Не везет нашему городу! Лежит он в уголке вблизи границы с Польшей и Румынией. Здесь тупик. Железная дорога обрывается прямо за низеньким вокзалом, за бревенчатыми пакгаузами. Красные иной раз, выравнивая фронт, оставляют город совсем без войск. Люди им нужны там, где проходит главная линия фронта, — возле Житомира и Винницы.

А петлюровцы пользуются случаем и захватывают иногда наш город, чтобы потом снова удрать к Пилсудскому. Вот и сегодня они думают, что захватили красных врасплох. А какое там врасплох, когда уже ночью в городе не было ни одного красноармейца!

Раз за разом, не жалея снарядов, петлюровцы все чаще и громче бьют изо всех своих орудий по опустевшему городу.


Под вечер мы проходим по бульвару.

Свернули с главной аллеи бульвара на тропинку, вниз к скалистому обрыву. Оська шагает первым. Он босой, в полотняной рубахе, в клетчатых брюках «Макс Линдер».

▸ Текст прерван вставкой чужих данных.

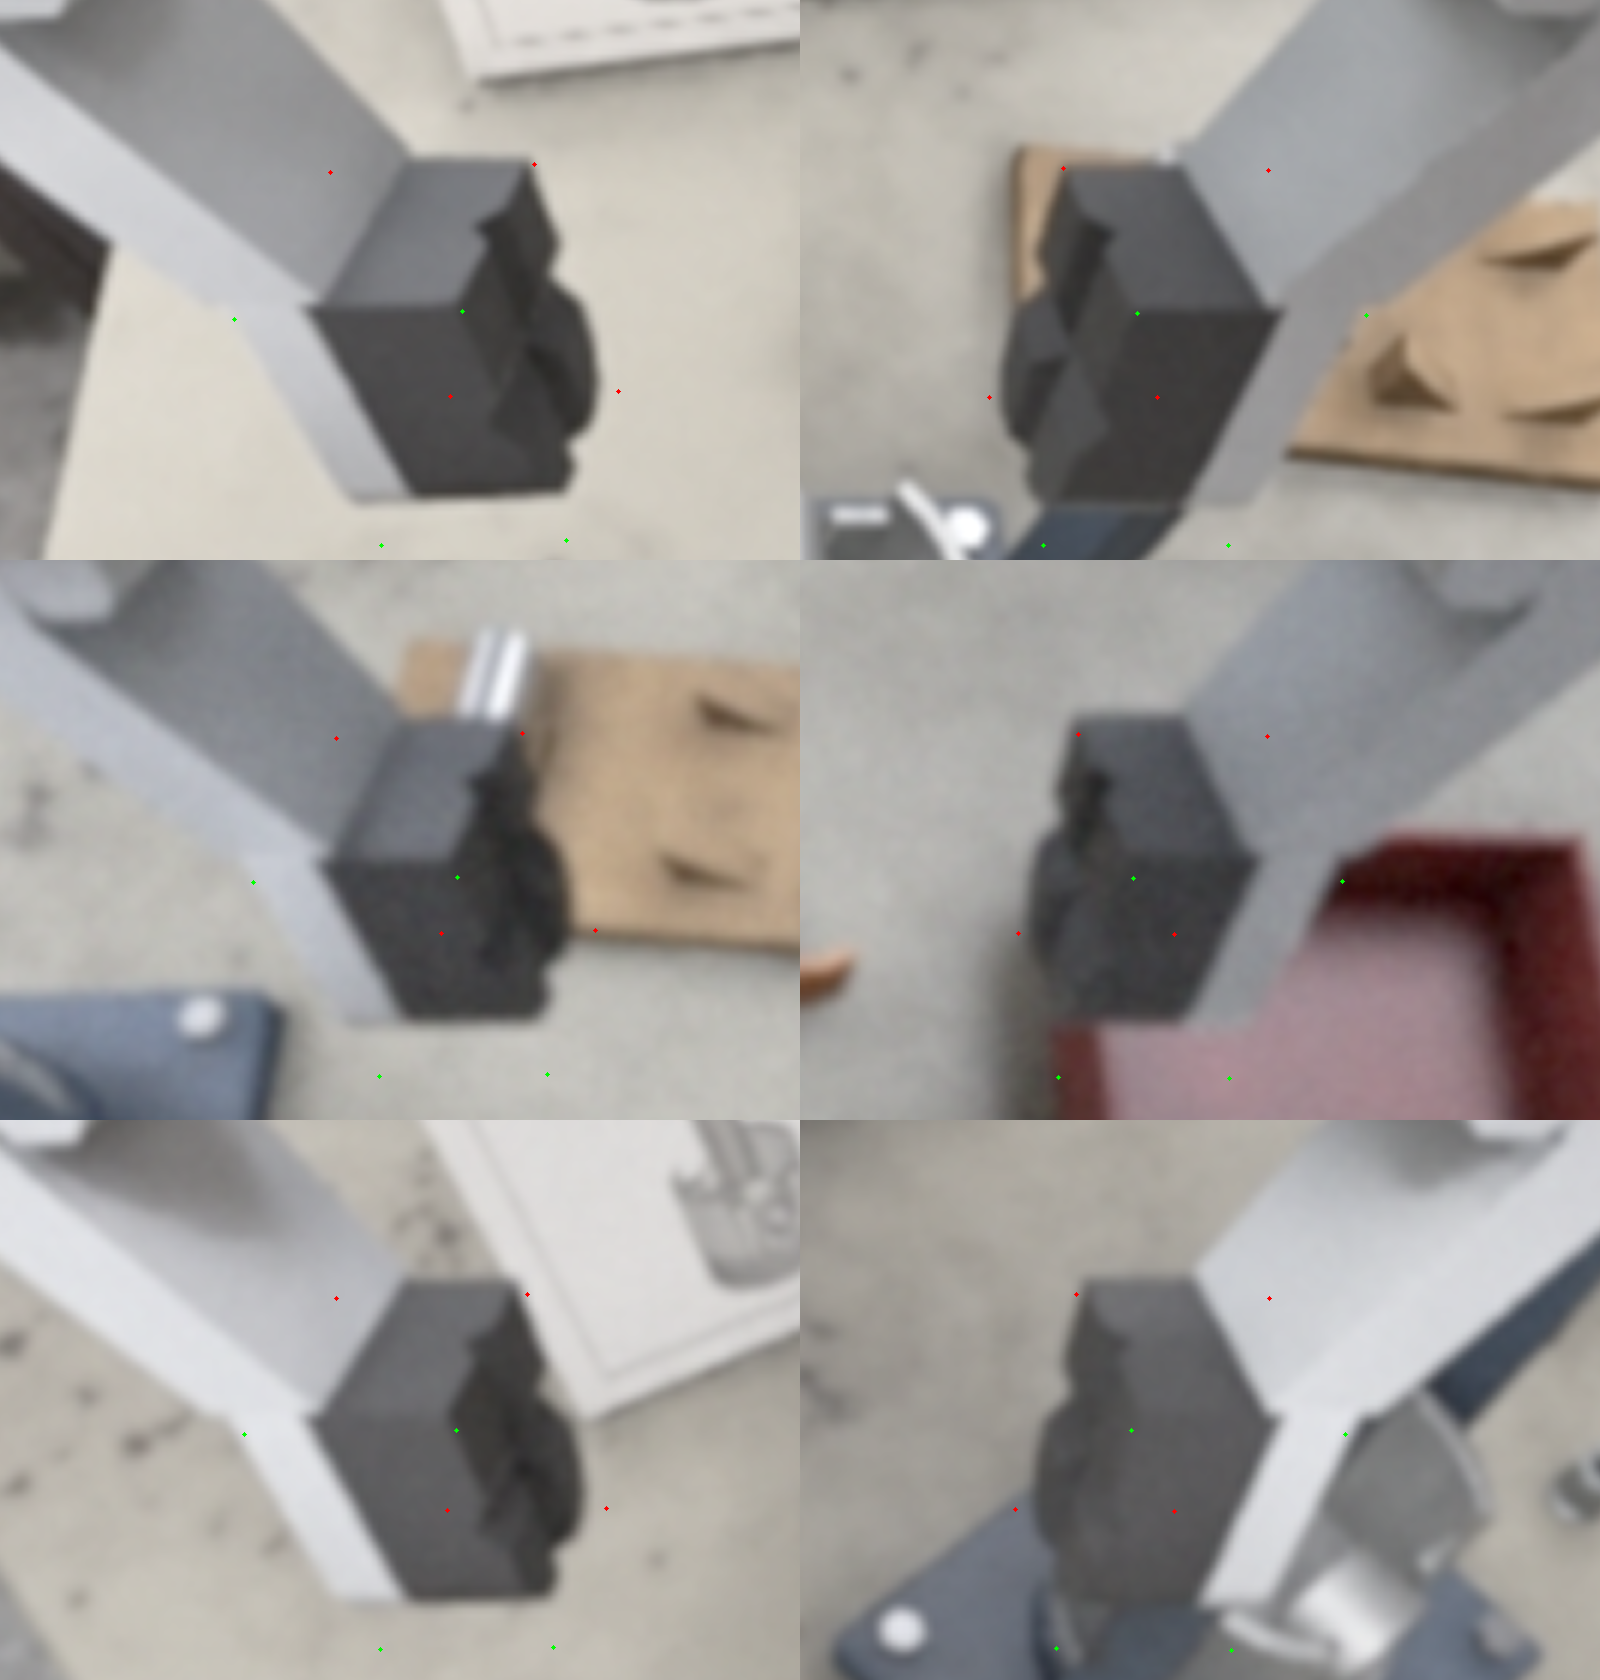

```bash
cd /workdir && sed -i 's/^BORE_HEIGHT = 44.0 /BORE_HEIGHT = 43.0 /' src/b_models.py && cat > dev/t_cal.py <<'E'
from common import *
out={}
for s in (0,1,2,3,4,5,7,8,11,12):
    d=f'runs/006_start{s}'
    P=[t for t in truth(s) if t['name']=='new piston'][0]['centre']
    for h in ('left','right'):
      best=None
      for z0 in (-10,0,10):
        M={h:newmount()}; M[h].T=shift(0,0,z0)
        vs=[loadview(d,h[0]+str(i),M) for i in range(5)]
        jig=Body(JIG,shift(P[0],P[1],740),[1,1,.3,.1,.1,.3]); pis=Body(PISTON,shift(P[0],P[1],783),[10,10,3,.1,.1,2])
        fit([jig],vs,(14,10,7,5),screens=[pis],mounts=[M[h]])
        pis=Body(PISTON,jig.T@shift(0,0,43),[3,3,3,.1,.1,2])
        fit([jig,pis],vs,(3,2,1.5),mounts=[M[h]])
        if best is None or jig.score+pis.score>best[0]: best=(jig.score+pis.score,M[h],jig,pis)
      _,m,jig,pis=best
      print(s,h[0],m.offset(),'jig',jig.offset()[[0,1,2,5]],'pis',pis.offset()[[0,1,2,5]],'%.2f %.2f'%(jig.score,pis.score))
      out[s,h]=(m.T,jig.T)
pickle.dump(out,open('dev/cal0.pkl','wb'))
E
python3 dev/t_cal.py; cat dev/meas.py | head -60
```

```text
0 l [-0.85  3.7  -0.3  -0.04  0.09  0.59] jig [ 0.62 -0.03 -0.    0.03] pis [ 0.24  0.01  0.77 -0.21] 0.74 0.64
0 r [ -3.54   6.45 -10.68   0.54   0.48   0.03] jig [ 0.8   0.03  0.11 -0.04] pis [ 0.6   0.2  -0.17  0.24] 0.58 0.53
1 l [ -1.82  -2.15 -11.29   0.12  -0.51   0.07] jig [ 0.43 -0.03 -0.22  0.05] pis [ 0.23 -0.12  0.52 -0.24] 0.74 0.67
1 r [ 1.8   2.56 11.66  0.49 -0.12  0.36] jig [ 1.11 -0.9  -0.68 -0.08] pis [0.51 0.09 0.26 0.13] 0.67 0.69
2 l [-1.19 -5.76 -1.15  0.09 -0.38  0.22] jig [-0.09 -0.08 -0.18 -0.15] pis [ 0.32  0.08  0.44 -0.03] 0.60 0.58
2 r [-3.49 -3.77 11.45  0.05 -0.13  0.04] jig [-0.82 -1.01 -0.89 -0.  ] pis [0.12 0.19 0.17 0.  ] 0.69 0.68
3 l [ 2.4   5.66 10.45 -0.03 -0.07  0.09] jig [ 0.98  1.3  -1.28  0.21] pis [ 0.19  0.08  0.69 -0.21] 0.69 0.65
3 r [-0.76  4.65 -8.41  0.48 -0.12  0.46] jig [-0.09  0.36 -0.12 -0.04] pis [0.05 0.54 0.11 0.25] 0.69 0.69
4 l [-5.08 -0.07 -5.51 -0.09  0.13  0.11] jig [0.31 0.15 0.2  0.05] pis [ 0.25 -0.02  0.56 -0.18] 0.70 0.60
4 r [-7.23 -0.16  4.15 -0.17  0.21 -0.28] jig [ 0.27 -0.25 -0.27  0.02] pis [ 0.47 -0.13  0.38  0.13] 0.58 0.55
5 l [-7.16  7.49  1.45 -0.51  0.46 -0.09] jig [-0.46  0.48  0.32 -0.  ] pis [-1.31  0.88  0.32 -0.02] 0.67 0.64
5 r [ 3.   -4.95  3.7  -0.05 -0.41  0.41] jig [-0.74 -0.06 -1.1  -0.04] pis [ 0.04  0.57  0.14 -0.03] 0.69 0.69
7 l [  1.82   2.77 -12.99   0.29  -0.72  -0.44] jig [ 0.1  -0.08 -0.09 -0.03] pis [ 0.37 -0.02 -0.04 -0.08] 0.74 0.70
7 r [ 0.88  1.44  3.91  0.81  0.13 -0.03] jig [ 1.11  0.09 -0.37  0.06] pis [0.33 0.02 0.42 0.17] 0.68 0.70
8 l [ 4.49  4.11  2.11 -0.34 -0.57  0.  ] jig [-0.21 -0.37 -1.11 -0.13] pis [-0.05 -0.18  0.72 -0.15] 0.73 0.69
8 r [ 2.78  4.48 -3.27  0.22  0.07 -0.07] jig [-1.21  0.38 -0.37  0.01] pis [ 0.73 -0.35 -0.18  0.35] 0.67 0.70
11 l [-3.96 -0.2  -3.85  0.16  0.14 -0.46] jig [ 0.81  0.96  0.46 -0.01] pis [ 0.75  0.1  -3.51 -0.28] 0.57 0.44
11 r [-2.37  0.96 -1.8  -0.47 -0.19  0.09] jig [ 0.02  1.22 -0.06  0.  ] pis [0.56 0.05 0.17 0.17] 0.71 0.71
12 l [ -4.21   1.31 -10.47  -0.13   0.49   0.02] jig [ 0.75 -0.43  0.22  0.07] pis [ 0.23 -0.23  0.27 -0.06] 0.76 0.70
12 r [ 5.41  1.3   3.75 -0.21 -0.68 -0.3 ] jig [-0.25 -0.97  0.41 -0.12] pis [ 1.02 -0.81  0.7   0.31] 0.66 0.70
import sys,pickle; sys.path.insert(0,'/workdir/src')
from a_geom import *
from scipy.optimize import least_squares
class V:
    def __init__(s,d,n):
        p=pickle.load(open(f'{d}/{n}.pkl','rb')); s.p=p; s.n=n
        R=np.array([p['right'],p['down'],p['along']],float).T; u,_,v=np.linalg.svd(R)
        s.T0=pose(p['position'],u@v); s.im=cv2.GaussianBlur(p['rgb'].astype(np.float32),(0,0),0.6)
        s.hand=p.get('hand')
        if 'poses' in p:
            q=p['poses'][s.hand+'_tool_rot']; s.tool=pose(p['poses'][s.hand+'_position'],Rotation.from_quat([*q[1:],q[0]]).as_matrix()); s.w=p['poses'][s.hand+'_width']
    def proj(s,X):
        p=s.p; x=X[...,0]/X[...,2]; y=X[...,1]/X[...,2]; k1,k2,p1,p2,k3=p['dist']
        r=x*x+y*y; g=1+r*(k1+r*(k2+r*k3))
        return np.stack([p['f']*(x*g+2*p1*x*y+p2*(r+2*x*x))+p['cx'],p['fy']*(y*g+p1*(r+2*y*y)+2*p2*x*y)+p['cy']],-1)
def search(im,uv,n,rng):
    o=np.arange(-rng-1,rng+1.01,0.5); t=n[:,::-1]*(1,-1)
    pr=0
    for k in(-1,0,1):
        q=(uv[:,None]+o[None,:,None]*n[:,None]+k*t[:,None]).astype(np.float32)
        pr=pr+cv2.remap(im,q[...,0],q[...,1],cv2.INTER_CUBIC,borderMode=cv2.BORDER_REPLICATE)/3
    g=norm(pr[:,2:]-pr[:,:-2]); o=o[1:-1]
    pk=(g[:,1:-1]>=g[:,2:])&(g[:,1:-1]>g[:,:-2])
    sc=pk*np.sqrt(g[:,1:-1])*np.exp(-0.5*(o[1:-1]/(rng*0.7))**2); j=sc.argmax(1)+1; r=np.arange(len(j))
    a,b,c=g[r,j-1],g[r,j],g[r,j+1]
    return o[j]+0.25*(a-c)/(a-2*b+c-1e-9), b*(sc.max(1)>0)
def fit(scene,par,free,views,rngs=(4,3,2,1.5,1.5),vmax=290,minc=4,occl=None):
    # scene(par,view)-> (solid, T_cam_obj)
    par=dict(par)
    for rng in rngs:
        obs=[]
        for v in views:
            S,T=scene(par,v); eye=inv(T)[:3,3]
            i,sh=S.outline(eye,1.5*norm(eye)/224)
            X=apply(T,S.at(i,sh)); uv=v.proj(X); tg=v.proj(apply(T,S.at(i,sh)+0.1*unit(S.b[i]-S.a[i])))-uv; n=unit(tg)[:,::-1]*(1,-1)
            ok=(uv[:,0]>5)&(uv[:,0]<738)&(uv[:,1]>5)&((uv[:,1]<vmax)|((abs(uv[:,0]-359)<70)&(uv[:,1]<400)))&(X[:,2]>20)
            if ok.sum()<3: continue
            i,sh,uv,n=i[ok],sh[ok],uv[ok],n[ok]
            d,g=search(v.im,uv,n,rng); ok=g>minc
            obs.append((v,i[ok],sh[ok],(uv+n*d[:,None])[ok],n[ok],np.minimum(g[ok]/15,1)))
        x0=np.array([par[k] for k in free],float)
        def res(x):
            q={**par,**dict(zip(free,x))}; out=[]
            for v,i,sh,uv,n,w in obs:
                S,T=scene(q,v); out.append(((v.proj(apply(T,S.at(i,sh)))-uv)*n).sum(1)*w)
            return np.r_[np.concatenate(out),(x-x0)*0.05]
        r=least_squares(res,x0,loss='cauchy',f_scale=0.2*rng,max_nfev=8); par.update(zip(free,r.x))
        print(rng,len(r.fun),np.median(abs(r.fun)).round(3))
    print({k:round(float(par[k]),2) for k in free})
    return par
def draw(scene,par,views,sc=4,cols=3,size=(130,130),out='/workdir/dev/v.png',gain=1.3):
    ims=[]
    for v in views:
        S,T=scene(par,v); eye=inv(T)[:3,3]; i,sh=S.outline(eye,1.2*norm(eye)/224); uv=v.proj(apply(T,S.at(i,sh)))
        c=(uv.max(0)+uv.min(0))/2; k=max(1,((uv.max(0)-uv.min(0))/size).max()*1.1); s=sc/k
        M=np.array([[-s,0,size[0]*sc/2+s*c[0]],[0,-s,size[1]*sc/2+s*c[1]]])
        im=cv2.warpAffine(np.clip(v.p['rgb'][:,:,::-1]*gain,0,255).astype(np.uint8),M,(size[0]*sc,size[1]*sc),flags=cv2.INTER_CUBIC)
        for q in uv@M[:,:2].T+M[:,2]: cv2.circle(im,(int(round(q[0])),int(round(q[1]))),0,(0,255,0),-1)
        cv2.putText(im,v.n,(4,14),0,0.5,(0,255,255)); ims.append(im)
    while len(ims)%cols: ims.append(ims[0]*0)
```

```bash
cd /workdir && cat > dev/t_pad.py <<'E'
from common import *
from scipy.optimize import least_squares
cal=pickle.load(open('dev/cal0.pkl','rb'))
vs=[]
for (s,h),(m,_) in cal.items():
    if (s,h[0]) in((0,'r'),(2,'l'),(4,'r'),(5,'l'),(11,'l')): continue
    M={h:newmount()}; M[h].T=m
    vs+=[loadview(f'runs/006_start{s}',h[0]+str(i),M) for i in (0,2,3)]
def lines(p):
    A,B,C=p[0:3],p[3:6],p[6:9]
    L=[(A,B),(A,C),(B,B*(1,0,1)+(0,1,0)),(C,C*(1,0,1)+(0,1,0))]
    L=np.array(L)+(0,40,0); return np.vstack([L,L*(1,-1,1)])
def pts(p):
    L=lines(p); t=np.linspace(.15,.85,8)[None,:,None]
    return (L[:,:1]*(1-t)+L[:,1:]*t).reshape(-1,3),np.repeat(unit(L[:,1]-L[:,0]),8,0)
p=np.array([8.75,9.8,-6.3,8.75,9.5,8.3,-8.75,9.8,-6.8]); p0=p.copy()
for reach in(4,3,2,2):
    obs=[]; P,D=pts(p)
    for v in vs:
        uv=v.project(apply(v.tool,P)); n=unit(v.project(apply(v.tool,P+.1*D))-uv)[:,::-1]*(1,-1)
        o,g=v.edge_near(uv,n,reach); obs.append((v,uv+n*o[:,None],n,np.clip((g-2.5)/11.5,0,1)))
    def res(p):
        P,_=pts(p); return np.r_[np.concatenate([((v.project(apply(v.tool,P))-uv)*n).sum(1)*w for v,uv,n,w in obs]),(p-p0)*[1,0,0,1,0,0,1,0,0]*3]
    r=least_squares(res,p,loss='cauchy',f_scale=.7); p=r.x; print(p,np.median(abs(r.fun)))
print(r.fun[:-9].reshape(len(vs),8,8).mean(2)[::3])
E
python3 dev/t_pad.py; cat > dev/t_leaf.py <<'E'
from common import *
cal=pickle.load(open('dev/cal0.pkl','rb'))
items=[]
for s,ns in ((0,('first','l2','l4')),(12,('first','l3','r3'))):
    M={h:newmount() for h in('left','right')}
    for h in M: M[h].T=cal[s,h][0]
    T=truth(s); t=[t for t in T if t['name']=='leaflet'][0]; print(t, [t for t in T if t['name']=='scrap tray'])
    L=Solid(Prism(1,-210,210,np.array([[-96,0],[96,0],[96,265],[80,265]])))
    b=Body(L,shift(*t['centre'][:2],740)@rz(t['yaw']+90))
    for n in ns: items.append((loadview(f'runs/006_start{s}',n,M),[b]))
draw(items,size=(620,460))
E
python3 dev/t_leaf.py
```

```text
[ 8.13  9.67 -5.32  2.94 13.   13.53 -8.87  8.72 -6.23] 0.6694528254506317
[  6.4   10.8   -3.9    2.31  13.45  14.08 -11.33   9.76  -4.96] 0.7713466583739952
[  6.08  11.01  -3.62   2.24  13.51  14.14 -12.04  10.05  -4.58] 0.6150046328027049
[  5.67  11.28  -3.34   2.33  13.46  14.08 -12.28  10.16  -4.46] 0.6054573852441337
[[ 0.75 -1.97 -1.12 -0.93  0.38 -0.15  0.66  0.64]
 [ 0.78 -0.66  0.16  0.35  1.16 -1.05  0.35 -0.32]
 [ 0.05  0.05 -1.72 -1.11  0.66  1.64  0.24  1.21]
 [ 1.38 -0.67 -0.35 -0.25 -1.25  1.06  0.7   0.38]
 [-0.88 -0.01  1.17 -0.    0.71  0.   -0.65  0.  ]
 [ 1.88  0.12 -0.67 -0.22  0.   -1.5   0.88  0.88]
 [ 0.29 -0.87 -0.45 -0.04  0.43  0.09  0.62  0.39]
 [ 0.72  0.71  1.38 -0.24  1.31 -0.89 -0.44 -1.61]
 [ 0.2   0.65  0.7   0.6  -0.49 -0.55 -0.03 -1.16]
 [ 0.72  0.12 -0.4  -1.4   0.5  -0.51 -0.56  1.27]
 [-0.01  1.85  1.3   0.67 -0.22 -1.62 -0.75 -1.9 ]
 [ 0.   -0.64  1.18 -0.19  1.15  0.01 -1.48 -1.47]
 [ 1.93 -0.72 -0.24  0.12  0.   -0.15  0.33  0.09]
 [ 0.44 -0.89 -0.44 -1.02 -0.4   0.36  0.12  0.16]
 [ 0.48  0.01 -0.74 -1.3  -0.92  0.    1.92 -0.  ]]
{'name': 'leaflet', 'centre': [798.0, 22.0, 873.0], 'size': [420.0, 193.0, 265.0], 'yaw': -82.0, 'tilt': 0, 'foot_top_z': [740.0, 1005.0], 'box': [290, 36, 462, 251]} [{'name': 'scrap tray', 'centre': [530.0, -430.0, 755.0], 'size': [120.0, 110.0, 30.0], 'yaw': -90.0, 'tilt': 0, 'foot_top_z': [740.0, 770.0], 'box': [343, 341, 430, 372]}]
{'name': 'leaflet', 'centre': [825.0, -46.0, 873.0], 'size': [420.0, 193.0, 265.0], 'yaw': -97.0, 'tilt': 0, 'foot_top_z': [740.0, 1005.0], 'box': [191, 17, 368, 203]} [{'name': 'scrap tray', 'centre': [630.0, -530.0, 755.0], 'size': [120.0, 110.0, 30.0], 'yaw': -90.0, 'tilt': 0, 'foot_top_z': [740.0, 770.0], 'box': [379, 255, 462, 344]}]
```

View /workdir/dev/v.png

Внезапно, словно занозив ногу, Оська замирает на месте.

Перед, нами, уткнувшись лицом в густую траву, лежит петлюровец. Сбоку на ремне у него желтеет кобура. Петлюровец спит, вяло раскинув в стороны ноги в блестящих ботфортах.

Тут же неподалеку валяются огрызки белого хлеба, прозрачная кожура колбасы, обрывки газетной бумаги и яичная скорлупа. Рядом с папахой — пустая бутылка с красным ярлыком. Теперь все понятно!

Нахлебавшись румынского спирта-ректификата, петлюровец уснул на тропинке, так и не добравшись до казармы.

— То пьяный! Нажрался, как кабан! — шепнул я Оське.

Оська кивнул головой. Приложил, к губам палец. Что такое? Тихо, на цыпочках, подкрадывается к петлюровцу. И сразу же наклонился. Потихоньку отстегнул тугое ухо кобуры.

Мне жутко и за себя и за Оську. А вдруг петлюровец проснется? Пропали мы тогда!

Мне хочется крикнуть Оське: «Стой, положи назад, удерем!». Еще не поздно бросить револьвер в траву. Можно шмыгнуть в кусты и добежать к оврагу.

«Положи обратно! Положи обратно!» — шепчу я про себя, И зубы мои постукивают от испуга. Но уже поздно!

Я вижу, как дрожат пальцы Оськи и как трясется, словно живой, на ладони брата выползающий из кобуры длинный синий револьвер.